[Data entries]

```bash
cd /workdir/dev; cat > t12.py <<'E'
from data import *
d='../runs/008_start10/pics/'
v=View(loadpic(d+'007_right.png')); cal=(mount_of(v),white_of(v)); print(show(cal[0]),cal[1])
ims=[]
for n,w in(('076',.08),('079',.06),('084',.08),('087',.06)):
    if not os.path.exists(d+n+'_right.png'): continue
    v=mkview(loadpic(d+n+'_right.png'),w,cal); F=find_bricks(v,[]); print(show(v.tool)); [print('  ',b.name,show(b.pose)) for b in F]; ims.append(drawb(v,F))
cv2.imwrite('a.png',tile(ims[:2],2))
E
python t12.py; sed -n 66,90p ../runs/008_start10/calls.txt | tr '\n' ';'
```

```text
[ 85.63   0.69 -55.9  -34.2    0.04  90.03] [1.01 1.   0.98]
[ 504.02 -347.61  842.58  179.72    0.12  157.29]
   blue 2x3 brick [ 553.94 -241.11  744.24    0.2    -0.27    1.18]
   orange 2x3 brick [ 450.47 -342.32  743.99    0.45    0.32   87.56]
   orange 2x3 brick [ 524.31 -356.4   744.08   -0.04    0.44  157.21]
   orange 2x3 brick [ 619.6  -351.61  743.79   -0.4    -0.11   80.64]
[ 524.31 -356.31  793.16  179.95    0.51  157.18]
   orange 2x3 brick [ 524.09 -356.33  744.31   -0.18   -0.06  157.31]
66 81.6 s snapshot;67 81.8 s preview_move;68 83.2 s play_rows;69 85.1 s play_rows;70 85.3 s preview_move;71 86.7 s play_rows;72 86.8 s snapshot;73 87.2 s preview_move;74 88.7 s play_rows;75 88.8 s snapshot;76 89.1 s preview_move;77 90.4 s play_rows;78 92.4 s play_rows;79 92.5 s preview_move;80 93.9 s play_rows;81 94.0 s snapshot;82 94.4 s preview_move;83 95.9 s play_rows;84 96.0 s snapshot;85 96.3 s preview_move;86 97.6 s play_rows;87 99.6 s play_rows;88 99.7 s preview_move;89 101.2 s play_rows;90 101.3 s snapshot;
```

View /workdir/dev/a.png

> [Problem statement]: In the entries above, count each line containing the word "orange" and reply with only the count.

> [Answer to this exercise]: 4